– Вы ухватили самую суть, товарищ следователь, – победно кивнул я. – Интеллект, руководствуясь благими побуждениями (в чем у меня, разумеется, не возникает ни малейших сомнений), допустил грубые просчеты, не учтя особенностей организма Самсона, хотя у него на руках были последние данные обследования хряка.
– А они действительно были? – перебил меня криминалист.
– Я ехал с очередного обследования, когда все и случилось, – подтвердил Степан. – Сердце у Самсона действительно было слабовато и могло не вынести большой нагрузки.
– Что уже не просто попустительство! – воздел я указательный палец к потолку. – Это попахивает преступным разгильдяйством.
– Знаете, я бы попросил вас держаться в рамках… – заметил мне следователь, все больше хмурясь.
– А я попросил бы вас записать мои размышления слово в слово.
– Будь по-вашему, – только и пожал плечами следователь. – У вас все?
– Нет, осталось самое главное.
– Вы меня пугаете.
– Порой я и сам себя побаиваюсь. Но все же… Хочу заметить, что в свете всего вышесказанного мной, в деятельности Интеллекта прослеживается пренебрежение к живым существам. А что если подобное отношение распространяется и на человека?
– Ну уж вы лишку хватили! – задохнулся следователь.
– Ничуть. Вполне логичное предположение. Поэтому я на правах живого существа, подчиненного Глобальному Интеллекту, вправе требовать ревизии его принципов работы в отношении не только людей, но и братьев наших меньших. Мы должны быть уверены на все сто, что завтра не окажемся на месте вот этого несчастного существа! – я резким, обвиняющим взмахом руки указал на Самсона. Прости, дружище Самсон, но твоя смерть послужила огромному по своей значимости и важности делу избавления человека от власти бездушной машины. По крайней мере я на это надеялся…
Глава 4
Хряка Степан увез с собой, к «безутешным» хозяевам – на этом он настоял категорически. Семен сдался не без боя, протестовал, настаивал, требовал, но… Самсона грузили в фургон сразу четверо человек. Хряк был слишком крупный, слишком тяжелый, слишком неудобный – в общем, все возможные «слишком». Семен крутился рядом и помогал советами, но его никто не слушал. Он обиделся и покинул нас. Но я подозревал, что обида его крылась вовсе в другом.
Прощаясь со мной, Степан крепко пожал мне руку и шепнул в самое ухо:
– Ты герой, Федя, хотя и изрядный дуралей.
– Почему? – наивно спросил я, даже попытался улыбнуться, но вышло не очень – губы словно судорогой свело.
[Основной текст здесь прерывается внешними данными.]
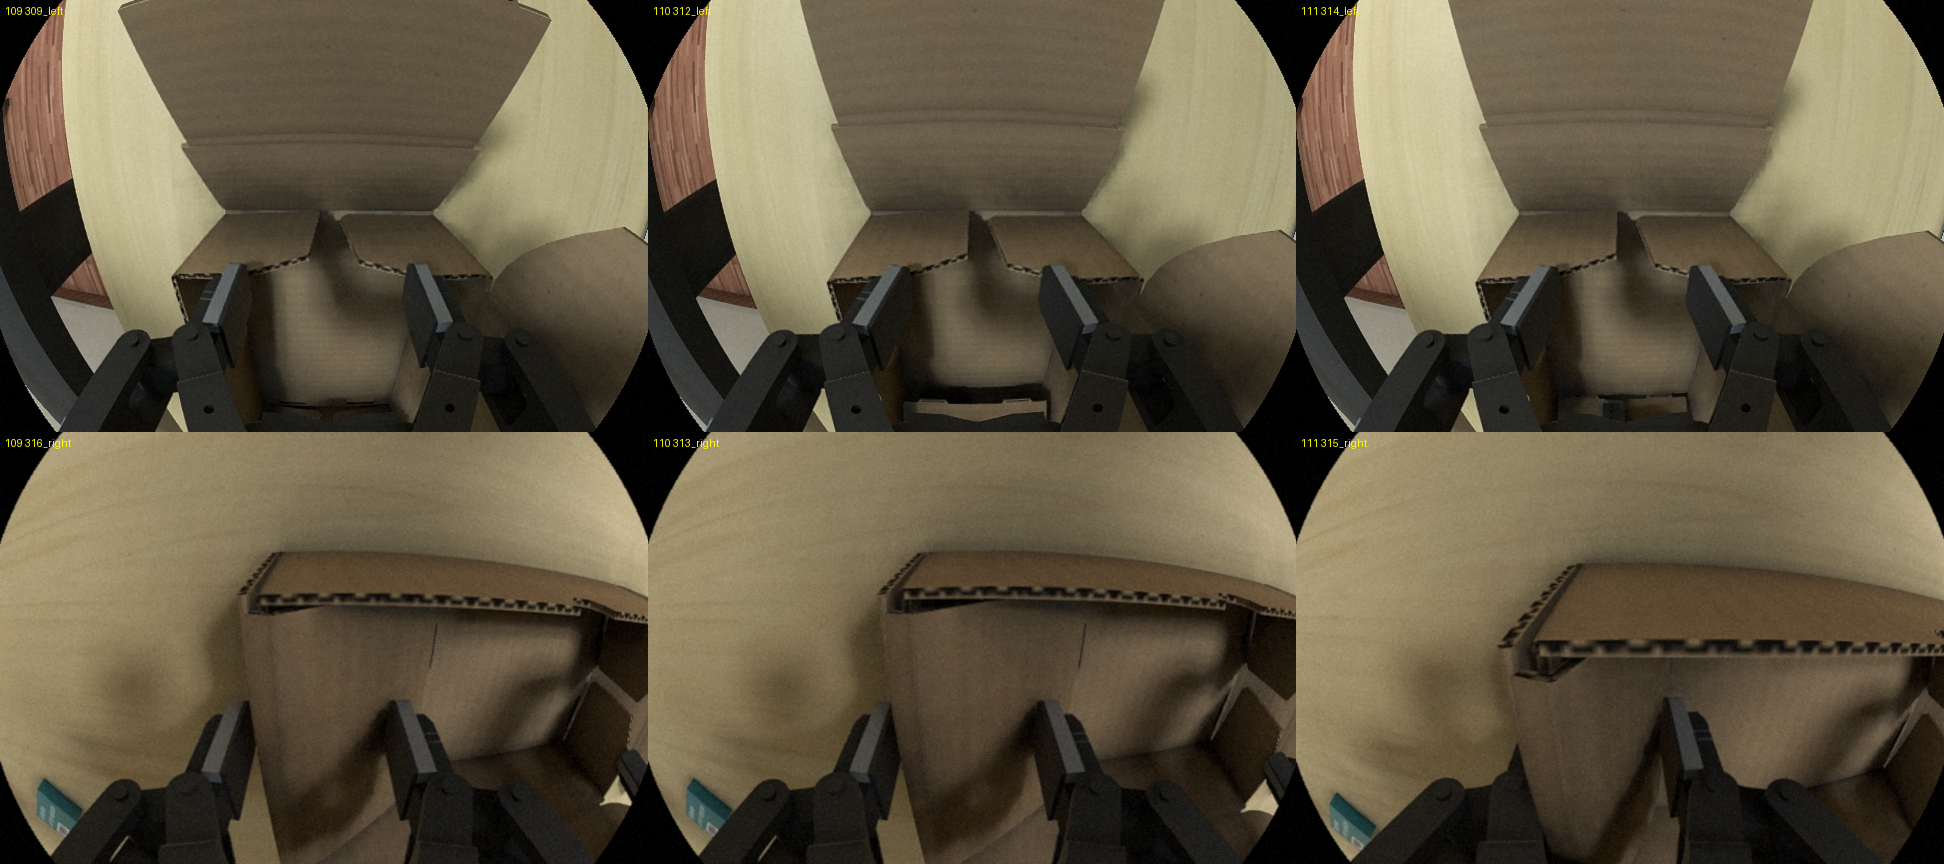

– Сам понимаешь: тебе крышка, – ответил Степан и уехал, оставив меня в полной прострации. Что это было: шутка или предостережение? Степана вообще трудно иногда понять. Он по жизни серьезный, даже юмор его, и тот солидный, деловой.
В общем, настроение у меня окончательно испортилось. Ох уж этот мой бойцовский дух на пару с длинным языком и желанием выпендриться. Ну да ладно, чего уж теперь.
Домой нас подбросила опергруппа. Всю дорогу мы с Софьей не обмолвились ни единым словом. Поэтому я ожидал разноса дома. Однако дома Софья долго и все также молча смотрела мне в лицо, потом уселась в кресло напротив и сказала:
– Рассказывай.
И я рассказал. Все – от начала и до конца. Меня словно прорвало. Согласитесь, держать в себе такое трудно, хочется с кем-нибудь поделиться, излить душу. Но кому расскажешь, что ты лежал в сумасшедшем доме по причине войны с телевизором?! Я не без причины побаивался, что Софья поймет все верно, соберет чемодан и хлопнет дверью. А может, и не хлопнет – закроет осторожно. Она ведь у меня очень бережливая и аккуратная. Да и дверь, вроде как, вовсе ни при чем. Но Софья все слушала и слушала, чуть склонив голову набок. А я уже не мог остановиться. К тому же мне никогда не попадались люди, умеющие так слушать. Софья умела. Вероятно, это у нее профессиональное, репортерское, но те обычно, насколько я в курсе, слова не дают сказать, все пытаются твою речь собственными репликами разбавить в попытке показать напыщенную осведомленность. Софья молчала. И слушала. А когда я наконец закончил, она вздохнула и сказала только одно:
– Бедный ты, бедный, – а после пересела на подлокотник моего кресла, прижала мою голову к своей груди и долго гладила. На меня накатило такое блаженство, какого я еще никогда в жизни не испытывал. И еще легкость – невероятная, не передаваемая словами легкость и абсолютный душевный покой. Я понимал: Софья меня в обиду не даст. Глупо, конечно, но мне так казалось.